In Clarkson's model, the journey starts wide at the top for awareness and consideration, narrows for conversion, but then - unlike the traditional funnel - expands again for loyalty and advocacy. This expansion recognizes the tremendous value of post-purchase consumer behavior.
"It gets wider again as you go into your loyalty and your advocacy because the value of those consumers through referrals, through sharing your brand, and through driving awareness of your brand through everything other than your own paid media is really important," he notes.
This wormhole concept acknowledges that consumers can enter and exit the purchase journey at any point, defying the linear progression of traditional models.
The Explosion of Touchpoints: Engagement Before, During, and After
Todd Weagent, Director of Sales at Masimo, emphasizes how the sheer number of touchpoints has transformed the consumer journey.
"There's just so many touchpoints now and it's no longer just moving them through the funnel and it's the end of the story," Weygandt says. "Brands need to engage with the customer before, during, and after the sale."
Weagent points to specific tactics his team employs, such as adding FAQs to product detail pages based on customer reviews and commentary. This approach transforms one-way marketing communications into ongoing relationships.
"Our goal is to have a relationship with that customer for life, but also their neighbors, their family members," he says. "Word of mouth is even part of the funnel these days."

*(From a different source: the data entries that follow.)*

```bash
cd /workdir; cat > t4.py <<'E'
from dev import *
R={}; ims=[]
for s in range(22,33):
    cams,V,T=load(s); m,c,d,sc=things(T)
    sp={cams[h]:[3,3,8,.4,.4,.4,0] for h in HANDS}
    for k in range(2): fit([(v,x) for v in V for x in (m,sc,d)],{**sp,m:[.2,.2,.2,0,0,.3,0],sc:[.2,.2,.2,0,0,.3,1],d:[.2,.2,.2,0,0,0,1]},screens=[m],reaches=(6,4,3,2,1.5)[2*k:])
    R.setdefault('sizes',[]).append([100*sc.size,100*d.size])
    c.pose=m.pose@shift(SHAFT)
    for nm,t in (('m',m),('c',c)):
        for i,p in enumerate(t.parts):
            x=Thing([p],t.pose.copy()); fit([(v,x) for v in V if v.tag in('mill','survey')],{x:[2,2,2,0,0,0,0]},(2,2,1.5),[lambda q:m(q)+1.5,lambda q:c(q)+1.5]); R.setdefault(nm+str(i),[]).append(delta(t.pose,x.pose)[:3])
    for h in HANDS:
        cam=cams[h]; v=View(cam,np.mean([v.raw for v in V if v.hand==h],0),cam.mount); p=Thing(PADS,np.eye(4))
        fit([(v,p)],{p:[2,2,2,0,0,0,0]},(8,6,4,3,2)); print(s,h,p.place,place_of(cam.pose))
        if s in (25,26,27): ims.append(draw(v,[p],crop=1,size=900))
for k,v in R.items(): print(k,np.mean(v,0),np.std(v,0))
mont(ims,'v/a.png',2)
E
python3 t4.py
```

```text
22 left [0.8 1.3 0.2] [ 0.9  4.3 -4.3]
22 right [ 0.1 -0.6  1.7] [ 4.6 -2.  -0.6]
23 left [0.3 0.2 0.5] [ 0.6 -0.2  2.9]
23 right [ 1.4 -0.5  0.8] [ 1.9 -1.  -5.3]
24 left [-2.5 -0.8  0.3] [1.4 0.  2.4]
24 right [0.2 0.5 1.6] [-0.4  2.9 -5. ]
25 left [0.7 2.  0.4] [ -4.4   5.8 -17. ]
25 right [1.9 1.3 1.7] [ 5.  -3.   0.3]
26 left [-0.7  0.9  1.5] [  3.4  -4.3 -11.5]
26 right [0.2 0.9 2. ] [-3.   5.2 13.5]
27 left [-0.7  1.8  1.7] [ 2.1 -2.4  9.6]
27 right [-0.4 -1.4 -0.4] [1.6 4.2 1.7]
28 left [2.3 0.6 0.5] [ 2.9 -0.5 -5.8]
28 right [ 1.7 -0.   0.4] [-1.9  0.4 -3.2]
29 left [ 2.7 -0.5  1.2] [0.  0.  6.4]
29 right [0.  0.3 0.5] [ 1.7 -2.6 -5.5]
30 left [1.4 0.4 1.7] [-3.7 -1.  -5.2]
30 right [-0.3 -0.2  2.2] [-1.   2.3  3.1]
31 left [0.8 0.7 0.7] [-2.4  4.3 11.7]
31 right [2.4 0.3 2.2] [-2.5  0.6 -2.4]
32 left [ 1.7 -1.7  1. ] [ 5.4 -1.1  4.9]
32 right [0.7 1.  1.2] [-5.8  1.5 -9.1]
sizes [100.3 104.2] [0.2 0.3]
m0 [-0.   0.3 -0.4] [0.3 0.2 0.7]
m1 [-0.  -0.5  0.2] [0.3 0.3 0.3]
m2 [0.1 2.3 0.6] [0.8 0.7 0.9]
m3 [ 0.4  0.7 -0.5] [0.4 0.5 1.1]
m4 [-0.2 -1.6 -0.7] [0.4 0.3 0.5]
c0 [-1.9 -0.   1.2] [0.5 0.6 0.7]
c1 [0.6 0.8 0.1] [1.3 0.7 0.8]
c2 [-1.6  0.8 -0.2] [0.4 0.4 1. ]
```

He argues that the traditional funnel is "pretty much dying" because it fails to account for the multidirectional nature of modern consumer engagement. Today's brands must think beyond the sequence of "Here's an ad, here's another ad, I'm gonna retarget you over here" to create more meaningful connections at every possible touchpoint.
The Flywheel Model: A Self-Reinforcing Loop
Julie Liu, Director of Digital Commerce at Ghirardelli Chocolate Company, advocates for adopting the flywheel model popularized by Amazon and now embraced by Walmart.
"It's less of a funnel, but it's probably more of a flywheel," Liu says. "It's a continuous self-reinforcing loop, and I think it still starts with being top of mind for the consumer, but it doesn't narrow like a traditional funnel."
In Liu's flywheel model, the journey might begin with social media or influencer content, but rather than narrowing to a conversion point and ending, it builds momentum through multiple elements:
- Making it easier to convert through optimized customer experiences
- Ensuring frictionless checkout processes
- Creating content specifically designed to convert
- Building advocacy through ratings, reviews, and user-generated content
This approach recognizes that each element reinforces the others, creating a virtuous cycle that builds momentum over time rather than a linear path with a clear endpoint.
The Bottom Line
These three perspectives share a common thread: the traditional marketing funnel no longer adequately captures how consumers engage with brands in today's complex digital landscape. Whether you visualize it as a wormhole, a web of touchpoints, or a flywheel, the key insight is that customer journeys are now non-linear, multidirectional, and continuous.
For brands, this means rethinking how we allocate resources across the entire customer experience. Rather than focusing primarily on top-of-funnel awareness or bottom-of-funnel conversion, successful strategies now require consistent engagement across all potential touchpoints and recognition that the post-purchase experience is just as critical as pre-purchase marketing.
The question isn't whether the marketing funnel is dead - it's whether your brand has evolved beyond it to meet today's consumers where they actually are.